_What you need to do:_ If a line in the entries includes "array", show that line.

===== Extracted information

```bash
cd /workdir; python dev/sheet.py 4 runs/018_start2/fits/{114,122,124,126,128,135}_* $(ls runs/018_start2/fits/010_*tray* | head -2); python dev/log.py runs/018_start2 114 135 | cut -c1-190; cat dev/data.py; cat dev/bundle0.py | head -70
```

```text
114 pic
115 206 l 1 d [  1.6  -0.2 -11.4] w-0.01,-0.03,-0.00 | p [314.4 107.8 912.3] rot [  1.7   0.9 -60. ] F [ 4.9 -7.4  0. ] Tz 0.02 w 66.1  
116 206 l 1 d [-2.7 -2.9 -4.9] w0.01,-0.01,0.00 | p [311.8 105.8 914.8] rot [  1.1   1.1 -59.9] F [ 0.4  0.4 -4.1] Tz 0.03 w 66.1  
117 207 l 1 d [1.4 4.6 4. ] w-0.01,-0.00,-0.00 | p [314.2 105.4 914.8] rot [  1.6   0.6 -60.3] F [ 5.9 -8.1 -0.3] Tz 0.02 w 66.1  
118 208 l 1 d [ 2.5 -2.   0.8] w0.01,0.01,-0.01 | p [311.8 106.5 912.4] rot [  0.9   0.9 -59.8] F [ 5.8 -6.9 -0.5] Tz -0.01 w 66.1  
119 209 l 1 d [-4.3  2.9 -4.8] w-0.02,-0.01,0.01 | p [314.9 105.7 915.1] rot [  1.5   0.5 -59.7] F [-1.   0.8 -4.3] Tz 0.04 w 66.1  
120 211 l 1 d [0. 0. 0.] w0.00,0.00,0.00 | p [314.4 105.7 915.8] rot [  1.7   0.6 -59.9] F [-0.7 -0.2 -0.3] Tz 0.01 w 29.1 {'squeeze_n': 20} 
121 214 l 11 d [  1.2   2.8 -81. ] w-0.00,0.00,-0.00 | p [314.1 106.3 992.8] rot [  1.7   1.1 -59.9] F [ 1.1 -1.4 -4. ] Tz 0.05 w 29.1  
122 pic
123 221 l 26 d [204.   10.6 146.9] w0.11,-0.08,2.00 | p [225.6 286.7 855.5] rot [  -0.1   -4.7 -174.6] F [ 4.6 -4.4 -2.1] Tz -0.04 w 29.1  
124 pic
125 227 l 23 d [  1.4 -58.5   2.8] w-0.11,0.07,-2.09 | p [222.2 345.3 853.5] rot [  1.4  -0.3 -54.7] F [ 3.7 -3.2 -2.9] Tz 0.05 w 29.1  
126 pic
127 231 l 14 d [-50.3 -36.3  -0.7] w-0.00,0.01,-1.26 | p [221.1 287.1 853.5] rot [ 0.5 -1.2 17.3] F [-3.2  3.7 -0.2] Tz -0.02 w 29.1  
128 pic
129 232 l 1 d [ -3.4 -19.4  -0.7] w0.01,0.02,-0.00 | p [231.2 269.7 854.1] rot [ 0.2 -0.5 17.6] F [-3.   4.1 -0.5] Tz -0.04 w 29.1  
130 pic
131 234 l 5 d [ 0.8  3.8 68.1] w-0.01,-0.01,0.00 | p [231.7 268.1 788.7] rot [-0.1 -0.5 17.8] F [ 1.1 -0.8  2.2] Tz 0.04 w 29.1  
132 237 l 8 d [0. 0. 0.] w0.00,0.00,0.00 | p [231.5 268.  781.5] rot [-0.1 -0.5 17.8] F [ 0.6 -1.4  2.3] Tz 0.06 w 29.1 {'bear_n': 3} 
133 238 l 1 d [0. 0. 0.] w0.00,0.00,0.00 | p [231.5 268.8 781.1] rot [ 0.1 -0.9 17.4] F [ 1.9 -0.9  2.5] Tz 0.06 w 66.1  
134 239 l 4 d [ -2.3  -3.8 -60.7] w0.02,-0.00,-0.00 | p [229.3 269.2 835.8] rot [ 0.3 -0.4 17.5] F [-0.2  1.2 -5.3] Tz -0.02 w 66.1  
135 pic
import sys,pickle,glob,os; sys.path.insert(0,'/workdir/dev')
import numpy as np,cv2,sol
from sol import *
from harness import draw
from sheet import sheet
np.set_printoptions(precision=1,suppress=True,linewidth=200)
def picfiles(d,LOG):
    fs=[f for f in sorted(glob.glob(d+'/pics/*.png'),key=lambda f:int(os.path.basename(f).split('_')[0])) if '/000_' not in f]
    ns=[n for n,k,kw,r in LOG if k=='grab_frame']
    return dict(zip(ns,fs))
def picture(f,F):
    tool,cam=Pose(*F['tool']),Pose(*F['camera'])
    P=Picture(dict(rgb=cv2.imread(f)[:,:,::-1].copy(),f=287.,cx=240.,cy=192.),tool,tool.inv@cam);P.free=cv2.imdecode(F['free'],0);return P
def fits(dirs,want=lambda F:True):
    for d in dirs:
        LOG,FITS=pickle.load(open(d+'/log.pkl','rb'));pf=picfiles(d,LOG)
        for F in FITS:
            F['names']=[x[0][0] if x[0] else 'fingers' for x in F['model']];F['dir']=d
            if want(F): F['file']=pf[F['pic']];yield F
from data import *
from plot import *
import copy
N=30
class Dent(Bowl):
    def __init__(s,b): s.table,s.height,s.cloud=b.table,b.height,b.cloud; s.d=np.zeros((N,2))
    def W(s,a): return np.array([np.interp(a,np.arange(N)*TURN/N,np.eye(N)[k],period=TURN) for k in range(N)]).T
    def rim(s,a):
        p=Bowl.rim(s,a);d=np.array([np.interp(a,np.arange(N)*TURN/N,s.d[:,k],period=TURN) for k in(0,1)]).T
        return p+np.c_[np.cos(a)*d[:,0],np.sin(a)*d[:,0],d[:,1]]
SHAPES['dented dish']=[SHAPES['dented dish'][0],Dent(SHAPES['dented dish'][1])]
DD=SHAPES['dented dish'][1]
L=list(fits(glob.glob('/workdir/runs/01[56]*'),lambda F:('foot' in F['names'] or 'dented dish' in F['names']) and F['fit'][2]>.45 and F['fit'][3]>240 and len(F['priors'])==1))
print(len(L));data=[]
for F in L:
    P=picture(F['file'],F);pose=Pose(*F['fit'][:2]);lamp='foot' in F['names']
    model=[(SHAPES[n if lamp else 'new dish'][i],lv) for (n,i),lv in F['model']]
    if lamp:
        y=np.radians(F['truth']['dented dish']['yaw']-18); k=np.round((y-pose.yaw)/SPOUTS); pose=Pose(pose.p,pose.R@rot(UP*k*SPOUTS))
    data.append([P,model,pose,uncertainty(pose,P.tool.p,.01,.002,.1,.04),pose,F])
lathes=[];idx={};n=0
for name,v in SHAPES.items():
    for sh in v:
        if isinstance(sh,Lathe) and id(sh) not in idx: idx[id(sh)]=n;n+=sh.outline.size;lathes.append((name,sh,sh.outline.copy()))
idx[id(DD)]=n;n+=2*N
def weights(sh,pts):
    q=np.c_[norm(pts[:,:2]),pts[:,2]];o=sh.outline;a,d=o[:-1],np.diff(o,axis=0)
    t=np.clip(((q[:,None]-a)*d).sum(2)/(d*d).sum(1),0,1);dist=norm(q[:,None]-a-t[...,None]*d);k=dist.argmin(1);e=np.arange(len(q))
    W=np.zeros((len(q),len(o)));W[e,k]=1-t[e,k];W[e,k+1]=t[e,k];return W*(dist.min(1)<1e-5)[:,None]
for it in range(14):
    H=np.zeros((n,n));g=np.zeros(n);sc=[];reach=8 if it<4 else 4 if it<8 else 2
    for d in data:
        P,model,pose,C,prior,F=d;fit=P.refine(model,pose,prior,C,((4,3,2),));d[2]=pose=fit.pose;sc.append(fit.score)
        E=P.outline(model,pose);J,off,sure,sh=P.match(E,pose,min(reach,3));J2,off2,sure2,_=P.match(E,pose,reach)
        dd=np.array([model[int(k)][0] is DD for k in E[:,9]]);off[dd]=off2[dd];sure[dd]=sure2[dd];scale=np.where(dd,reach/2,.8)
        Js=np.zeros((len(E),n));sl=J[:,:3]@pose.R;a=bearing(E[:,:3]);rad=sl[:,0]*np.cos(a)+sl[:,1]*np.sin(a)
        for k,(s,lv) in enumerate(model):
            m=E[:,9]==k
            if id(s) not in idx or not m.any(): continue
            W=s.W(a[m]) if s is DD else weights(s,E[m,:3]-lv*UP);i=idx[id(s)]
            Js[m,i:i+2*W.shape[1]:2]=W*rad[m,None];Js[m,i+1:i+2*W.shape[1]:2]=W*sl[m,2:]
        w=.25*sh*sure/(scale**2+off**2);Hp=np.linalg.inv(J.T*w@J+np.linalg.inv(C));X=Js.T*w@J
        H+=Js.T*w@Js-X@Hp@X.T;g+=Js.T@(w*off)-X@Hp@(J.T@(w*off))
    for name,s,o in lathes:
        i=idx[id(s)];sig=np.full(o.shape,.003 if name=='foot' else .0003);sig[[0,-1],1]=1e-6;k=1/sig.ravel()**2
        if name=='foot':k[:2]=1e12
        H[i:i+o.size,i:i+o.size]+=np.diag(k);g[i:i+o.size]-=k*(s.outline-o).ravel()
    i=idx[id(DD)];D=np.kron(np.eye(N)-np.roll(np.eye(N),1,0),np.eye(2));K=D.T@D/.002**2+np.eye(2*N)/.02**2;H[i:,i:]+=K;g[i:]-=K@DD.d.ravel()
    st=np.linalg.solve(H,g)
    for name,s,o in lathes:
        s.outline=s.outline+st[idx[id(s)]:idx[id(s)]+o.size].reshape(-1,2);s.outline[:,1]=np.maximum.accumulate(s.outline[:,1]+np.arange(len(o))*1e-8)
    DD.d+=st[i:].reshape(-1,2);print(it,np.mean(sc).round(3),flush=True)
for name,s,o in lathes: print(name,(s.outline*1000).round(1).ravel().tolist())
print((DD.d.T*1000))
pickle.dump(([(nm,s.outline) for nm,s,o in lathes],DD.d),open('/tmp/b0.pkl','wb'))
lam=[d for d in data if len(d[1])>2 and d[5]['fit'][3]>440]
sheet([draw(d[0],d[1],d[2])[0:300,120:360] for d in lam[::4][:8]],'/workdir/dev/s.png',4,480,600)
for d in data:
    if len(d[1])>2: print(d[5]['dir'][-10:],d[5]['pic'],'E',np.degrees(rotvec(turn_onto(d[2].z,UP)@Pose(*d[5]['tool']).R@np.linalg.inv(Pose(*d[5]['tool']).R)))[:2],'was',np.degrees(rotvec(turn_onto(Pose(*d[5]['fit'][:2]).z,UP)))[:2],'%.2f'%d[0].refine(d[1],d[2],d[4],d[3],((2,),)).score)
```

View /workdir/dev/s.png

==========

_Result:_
    def W(s,a): return np.array([np.interp(a,np.arange(N)*TURN/N,np.eye(N)[k],period=TURN) for k in range(N)]).T
        p=Bowl.rim(s,a);d=np.array([np.interp(a,np.arange(N)*TURN/N,s.d[:,k],period=TURN) for k in(0,1)]).T
        dd=np.array([model[int(k)][0] is DD for k in E[:,9]]);off[dd]=off2[dd];sure[dd]=sure2[dd];scale=np.where(dd,reach/2,.8)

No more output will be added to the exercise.